Raises RegexError otherwise.
Example:
hex_number = SuperExpressive().one_or_more.any_of.range(0, 9).range('A', 'F').end()
pattern = (
SuperExpressive()
.subexpression(hex_number)
.one_or_more.whitespace
.optional.subexpression(hex_number)
.to_regex_string()
)
# '[0-9A-F]+\\s+(?:[0-9A-F]+)?'
By default, flags and start/end of input markers are ignored, but can be explicitly turned on in the keyword parameters.

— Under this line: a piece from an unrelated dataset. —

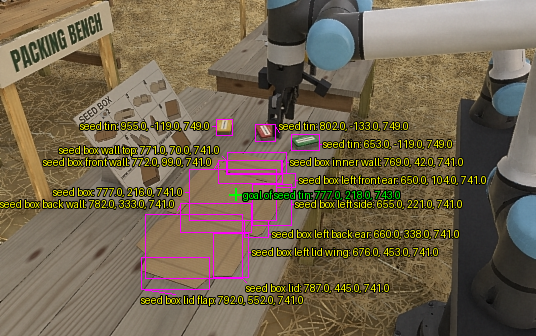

ignore_flags: If set to true, any flags this subexpression specifies should be disregarded (default isTrue).
Example:
hex_number = (
SuperExpressive()
.case_insensitive
.one_or_more.any_of
.range(0, 9)
.range('A', 'F')
.end()
)
pattern1 = (
SuperExpressive()
.subexpression(hex_number)
.one_or_more.whitespace
.optional.subexpression(hex_number)
.to_regex_string()
)
# '[0-9A-F]+\\s+(?:[0-9A-F]+)?'
pattern2 = (
SuperExpressive()
.subexpression(hex_number, ignore_flags=False)
.one_or_more.whitespace
.optional.subexpression(hex_number)
.to_regex_string()
)
# '(?i)[0-9A-F]+\\s+(?:[0-9A-F]+)?'
ignore_start_and_end: If set to true, any.start_of_input/.end_of_inputasserted in this subexpression specifies should be disregarded (default isTrue).
Example:
hex_number = (
SuperExpressive()
.start_of_input
.one_or_more.any_of
.range(0, 9)
.range('A', 'F')
.end()
.end_of_input
)
pattern1 = (
SuperExpressive()
.subexpression(hex_number)
.one_or_more.whitespace
.optional.subexpression(hex_number)
.to_regex_string()
)
# '[0-9A-F]+\\s+(?:[0-9A-F]+)?'
pattern2 = (
SuperExpressive()
.subexpression(hex_number)
.one_or_more.whitespace
.optional.subexpression(hex_number, ignore_start_and_end=False)
.to_regex_string()
)
# '[0-9A-F]+\\s+(?:^[0-9A-F]+$)?'
namespace: A string namespace to use on all named capture groups in the subexpression, to avoid naming collisions with your own named groups (default is"").
Example:
hex_number = (
SuperExpressive()
.named_capture("hex")
.one_or_more.any_of
.range(0, 9)
.range('A', 'F')
.end()
.end()
.named_backreference("hex")
)
#'(?P<hex>[0-9A-F]+)(?P=hex)'
pattern1 = (
SuperExpressive()
.subexpression(hex_number)
.one_or_more.whitespace
.optional.subexpression(hex_number, namespace="snd_")
.to_regex_string()
)
# '(?P<hex>[0-9A-F]+)(?P=hex)\\s+(?:(?P<snd_hex>[0-9A-F]+)(?P=snd_hex))?'
pattern2 = (
SuperExpressive()
.named_capture("hex")
.subexpression(hex_number, namespace="sub1_")
.one_or_more.whitespace
.optional.subexpression(hex_number, namespace="sub2_")
.end()
.named_backreference("hex")
.to_regex_string()
)
# '(?P<hex>(?P<sub1_hex>[0-9A-F]+)(?P=sub1_hex)\\s+(?:(?P<sub2_hex>[0-9A-F]+)(?P=sub2_hex))?)(?P=hex)'
[=] .to_regex()
.toRegex()
Outputs the regular expression pattern that this SuperExpression models.
[=] .to_regex_string()
.toRegexString().to_string().toString()
Outputs a string representation of the regular expression that this SuperExpression models.